Monday, January 19, 2009

People coming together


I have included this video by Illbebackcall, hoping that no one in the world misses seeing and hearing this song at the pre-inauguration ceremonies. In his life and songs, Pete Seeger carries the history of the Movement - all the movements for freedom and unity. I loved him up there in his flannel shirt and hand-knit cap. He was one guy who didn't buy new clothes for the ceremony, God bless him.

I believe in song. That, eating together, sledding, adopting orphaned animals and children . . . these and so many other actions seem so much more useful than thinking.

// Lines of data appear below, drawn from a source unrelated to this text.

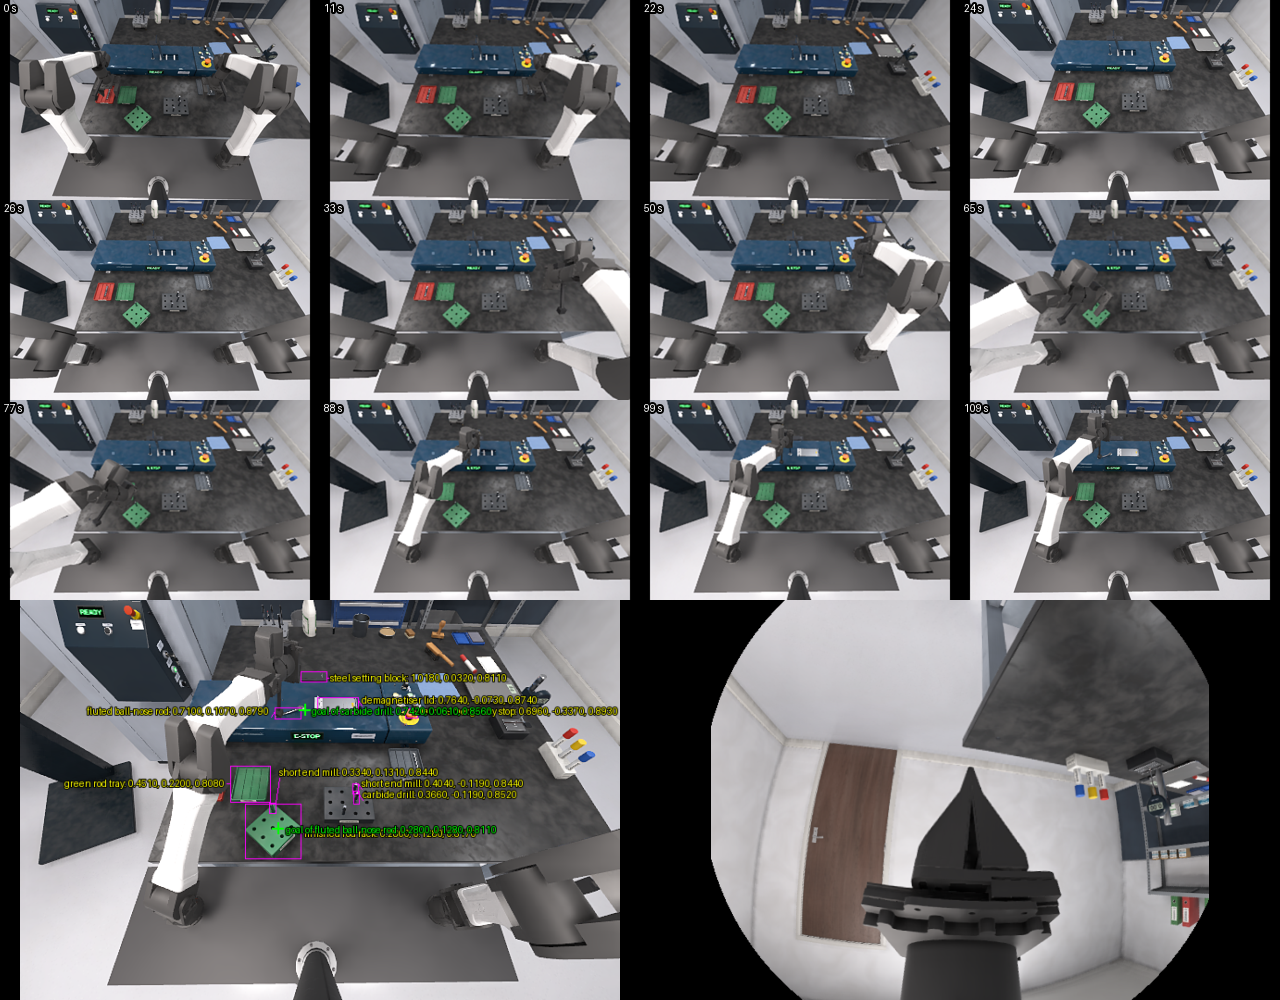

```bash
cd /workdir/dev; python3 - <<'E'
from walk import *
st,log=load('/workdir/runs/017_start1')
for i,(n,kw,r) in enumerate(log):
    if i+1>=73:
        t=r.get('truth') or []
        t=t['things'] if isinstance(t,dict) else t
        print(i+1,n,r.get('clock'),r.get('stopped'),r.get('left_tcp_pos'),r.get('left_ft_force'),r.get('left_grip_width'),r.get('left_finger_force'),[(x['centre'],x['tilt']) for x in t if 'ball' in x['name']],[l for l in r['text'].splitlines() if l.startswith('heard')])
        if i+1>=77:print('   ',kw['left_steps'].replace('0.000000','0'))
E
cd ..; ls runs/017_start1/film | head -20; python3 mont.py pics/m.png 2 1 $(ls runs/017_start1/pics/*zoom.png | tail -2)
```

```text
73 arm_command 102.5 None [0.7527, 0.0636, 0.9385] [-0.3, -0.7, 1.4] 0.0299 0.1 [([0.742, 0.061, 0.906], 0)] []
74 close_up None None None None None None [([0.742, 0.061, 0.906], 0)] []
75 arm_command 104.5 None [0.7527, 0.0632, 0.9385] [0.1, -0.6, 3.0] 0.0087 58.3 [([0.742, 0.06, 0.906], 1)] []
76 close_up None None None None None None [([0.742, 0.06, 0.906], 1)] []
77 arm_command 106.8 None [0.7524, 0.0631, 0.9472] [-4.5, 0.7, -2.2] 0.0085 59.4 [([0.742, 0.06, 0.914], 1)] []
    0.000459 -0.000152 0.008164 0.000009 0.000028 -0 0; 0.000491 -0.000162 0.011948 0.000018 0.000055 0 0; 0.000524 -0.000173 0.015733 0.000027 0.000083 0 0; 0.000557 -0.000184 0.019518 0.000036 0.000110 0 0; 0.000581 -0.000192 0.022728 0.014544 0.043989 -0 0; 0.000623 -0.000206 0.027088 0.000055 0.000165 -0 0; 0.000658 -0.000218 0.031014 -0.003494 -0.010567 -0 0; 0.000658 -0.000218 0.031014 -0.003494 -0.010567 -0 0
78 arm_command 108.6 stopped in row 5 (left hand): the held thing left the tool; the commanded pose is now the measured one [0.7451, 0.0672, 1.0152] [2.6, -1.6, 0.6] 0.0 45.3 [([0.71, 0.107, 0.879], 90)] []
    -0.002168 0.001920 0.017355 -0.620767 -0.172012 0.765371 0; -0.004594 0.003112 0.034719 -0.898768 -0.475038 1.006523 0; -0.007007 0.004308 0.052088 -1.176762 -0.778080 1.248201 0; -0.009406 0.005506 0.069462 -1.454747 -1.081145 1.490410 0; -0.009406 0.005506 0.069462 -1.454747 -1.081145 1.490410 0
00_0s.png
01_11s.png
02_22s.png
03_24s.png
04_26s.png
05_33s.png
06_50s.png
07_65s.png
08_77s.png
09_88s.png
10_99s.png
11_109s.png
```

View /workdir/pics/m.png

That isn't what they taught me in school. The academic tradition I labored my way through assumed serious, hard thinking was the very highest human activity. Oh, the philosophy we had to read, all of us back in the day, though I imagine core curricula are looser now. And I did read it and underline things and write papers about ideas. Yet all I remember now is the occasional soundbite, like "I think, therefore I am." (Descartes; I looked it up.) But I've known people who could no longer think; yet still existed. I'm sure I'm missing the subtleties of the argument.

Actually, this whole opening up of communication that is the internet, this giving the air waves to the people, suits me, and a lot of other people, too. We've taken to blogging, then miniblogging, as on twitter and Facebook. We post pictures of our dogs and babies, share our art. I know there's a lot of debate online, in fact, it's as ugly as a grade-school playground sometimes, and no big guy to step in and call time out. I avoid that stuff. I am less and less interested in debate. Ideas separate people.

Ideas, views, beliefs, convictions - all can separate people. I was reminded of this yesterday as we watched the stunning ceremonies in front of the Lincoln Memorial. In the midst of the finale, everyone singing, I imagined my father shaking his head, getting up to leave the room, saying, "I never thought I'd live to see a (obscenity deleted) in the White House." He didn't live to see it, just as well. Yet, while he was proud to be a racist, he and my mother were good friends with an Indian immigrant couple, very dark brown people. The woman wore a sari. That was different. I assume my father didn't share his convictions with them.

The same odd division between mental constructs and actions is true of another favorite elderly relative (who is still alive). He can come out with the kind of racist talk that turns you cold. Yet, he had a long friendship with "a black fellow" who worked with him. This human being was different, you see, than that abstraction in the man's mind. Human beings are.